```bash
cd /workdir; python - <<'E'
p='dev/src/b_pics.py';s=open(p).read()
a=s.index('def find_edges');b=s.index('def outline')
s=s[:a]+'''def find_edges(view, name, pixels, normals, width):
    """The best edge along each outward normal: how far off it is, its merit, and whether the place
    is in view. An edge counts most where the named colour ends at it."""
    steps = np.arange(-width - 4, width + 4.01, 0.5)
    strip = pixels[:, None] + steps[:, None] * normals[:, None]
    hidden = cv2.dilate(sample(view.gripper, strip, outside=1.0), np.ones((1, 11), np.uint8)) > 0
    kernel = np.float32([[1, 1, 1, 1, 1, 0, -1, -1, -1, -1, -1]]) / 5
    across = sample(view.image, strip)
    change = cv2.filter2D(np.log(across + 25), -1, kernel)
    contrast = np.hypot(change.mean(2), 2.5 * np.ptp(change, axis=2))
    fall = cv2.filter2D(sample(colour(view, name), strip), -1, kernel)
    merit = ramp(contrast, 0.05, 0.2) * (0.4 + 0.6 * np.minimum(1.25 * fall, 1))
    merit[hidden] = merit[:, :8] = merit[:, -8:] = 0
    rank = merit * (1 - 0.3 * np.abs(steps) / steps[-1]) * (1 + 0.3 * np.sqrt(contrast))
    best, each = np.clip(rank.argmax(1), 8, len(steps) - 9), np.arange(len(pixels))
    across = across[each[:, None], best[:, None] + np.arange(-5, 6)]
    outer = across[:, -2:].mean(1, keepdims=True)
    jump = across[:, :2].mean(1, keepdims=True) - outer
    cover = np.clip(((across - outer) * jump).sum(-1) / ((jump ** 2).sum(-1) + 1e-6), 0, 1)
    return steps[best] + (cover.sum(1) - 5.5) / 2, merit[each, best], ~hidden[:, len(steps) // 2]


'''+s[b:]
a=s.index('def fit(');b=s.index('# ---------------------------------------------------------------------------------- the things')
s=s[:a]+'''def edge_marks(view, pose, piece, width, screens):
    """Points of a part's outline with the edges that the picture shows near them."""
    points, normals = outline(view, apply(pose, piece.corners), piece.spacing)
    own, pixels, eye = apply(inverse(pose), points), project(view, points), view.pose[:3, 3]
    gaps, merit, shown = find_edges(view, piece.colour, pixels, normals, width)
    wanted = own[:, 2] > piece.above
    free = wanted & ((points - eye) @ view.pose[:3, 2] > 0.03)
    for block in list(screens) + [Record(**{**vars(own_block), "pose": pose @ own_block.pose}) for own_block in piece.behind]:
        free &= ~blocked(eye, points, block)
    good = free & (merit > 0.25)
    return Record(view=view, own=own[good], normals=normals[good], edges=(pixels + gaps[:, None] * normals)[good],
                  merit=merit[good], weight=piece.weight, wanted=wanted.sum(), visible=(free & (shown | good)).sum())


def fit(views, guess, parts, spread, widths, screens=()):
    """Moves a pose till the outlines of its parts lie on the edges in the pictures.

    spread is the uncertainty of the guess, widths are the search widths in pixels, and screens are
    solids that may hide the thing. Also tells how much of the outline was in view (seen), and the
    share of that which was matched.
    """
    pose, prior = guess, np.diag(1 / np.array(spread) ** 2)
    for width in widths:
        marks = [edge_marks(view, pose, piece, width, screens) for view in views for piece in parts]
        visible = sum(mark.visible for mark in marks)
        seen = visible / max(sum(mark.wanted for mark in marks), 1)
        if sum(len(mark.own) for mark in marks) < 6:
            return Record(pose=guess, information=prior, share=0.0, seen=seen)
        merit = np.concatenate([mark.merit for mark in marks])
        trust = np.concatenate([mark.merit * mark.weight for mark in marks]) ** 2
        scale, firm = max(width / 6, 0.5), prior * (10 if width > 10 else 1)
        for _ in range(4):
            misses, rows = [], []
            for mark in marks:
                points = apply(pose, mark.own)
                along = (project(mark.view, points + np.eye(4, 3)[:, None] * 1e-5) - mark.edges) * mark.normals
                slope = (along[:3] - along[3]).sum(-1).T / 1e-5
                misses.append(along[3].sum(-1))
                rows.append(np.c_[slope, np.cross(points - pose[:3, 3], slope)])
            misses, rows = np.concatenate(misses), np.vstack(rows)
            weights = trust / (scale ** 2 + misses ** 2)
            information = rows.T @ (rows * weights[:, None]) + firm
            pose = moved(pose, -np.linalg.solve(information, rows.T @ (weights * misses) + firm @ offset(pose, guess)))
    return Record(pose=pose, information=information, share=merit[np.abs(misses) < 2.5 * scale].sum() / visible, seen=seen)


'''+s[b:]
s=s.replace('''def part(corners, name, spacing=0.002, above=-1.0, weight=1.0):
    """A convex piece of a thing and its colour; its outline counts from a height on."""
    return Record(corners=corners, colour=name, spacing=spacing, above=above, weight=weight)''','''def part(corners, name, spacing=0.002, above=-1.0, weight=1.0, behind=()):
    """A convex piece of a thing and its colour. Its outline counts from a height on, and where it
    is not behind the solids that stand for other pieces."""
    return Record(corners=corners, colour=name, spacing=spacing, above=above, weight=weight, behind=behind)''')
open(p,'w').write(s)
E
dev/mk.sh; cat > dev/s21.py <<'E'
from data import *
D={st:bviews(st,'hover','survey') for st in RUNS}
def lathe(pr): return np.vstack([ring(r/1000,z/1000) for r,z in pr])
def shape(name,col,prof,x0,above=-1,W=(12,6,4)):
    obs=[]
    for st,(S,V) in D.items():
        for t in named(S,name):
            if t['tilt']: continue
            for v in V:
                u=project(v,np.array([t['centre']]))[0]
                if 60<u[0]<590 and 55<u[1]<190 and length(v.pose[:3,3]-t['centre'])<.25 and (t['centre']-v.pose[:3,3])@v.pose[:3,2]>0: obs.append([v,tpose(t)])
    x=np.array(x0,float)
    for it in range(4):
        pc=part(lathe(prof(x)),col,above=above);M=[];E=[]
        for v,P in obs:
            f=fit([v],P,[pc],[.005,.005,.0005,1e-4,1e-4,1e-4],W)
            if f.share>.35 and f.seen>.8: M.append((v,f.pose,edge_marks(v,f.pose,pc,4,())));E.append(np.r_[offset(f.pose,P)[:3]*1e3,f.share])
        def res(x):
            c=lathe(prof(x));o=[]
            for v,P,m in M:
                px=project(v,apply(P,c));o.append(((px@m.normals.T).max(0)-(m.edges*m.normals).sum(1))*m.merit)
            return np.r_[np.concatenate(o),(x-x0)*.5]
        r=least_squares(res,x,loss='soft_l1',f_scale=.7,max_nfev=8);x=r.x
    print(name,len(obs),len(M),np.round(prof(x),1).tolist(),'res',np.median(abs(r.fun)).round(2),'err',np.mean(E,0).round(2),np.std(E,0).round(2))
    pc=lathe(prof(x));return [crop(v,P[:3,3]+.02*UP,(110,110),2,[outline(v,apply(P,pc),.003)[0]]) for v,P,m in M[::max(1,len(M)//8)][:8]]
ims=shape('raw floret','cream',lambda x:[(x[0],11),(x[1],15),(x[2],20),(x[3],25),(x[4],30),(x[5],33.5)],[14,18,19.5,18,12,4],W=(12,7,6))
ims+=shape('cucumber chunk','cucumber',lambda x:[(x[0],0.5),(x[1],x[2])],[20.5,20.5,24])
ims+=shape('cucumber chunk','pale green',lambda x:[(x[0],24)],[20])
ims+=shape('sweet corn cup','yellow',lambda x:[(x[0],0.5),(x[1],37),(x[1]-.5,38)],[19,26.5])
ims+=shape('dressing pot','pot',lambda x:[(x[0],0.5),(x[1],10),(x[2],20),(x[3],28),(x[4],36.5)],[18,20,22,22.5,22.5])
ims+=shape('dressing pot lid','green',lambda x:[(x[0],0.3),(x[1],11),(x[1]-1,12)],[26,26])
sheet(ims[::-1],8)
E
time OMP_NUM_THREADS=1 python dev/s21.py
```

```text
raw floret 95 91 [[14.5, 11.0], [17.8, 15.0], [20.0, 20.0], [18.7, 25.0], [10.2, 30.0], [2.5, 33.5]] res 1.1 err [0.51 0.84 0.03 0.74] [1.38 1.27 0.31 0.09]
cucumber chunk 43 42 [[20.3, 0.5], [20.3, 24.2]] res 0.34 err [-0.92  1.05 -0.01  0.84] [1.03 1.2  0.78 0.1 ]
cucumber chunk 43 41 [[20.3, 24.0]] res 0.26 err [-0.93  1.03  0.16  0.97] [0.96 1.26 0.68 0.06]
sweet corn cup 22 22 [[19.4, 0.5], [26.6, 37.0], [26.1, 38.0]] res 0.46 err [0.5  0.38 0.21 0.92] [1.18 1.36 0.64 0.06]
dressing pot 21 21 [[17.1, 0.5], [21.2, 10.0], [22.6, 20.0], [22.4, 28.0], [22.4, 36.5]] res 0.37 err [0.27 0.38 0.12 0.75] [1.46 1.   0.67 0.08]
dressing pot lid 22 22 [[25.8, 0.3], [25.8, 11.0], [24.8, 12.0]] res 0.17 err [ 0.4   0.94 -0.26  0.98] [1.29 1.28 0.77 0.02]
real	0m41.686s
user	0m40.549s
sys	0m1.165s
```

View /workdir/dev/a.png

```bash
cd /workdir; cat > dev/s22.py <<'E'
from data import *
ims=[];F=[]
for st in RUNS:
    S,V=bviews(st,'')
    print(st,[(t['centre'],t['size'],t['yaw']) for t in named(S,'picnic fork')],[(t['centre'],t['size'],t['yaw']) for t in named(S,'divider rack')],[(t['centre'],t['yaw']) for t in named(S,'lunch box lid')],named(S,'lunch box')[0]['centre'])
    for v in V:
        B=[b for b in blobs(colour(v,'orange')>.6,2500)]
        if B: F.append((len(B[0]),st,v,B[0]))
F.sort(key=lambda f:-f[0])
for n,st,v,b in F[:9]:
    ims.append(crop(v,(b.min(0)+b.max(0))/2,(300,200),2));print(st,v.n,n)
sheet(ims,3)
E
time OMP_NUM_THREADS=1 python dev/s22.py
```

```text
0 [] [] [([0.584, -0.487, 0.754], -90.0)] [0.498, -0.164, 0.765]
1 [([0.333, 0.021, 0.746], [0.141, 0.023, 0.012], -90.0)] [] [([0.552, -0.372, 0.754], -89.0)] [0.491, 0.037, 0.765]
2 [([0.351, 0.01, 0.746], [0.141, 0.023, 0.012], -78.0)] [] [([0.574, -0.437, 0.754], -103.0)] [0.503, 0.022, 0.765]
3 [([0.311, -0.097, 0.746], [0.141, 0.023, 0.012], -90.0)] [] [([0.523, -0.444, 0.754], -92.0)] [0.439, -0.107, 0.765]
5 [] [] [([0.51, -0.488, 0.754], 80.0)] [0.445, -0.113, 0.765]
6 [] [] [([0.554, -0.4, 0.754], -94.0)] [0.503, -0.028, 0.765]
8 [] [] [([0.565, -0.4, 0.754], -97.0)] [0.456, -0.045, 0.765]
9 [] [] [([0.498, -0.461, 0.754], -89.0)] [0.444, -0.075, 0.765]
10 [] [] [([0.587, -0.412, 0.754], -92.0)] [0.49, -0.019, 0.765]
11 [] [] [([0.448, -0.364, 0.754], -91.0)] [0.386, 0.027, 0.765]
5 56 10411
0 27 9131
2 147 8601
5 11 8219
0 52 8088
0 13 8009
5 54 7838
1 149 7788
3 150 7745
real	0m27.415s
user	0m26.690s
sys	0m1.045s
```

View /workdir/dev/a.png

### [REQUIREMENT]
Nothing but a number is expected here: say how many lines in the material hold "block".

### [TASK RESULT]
2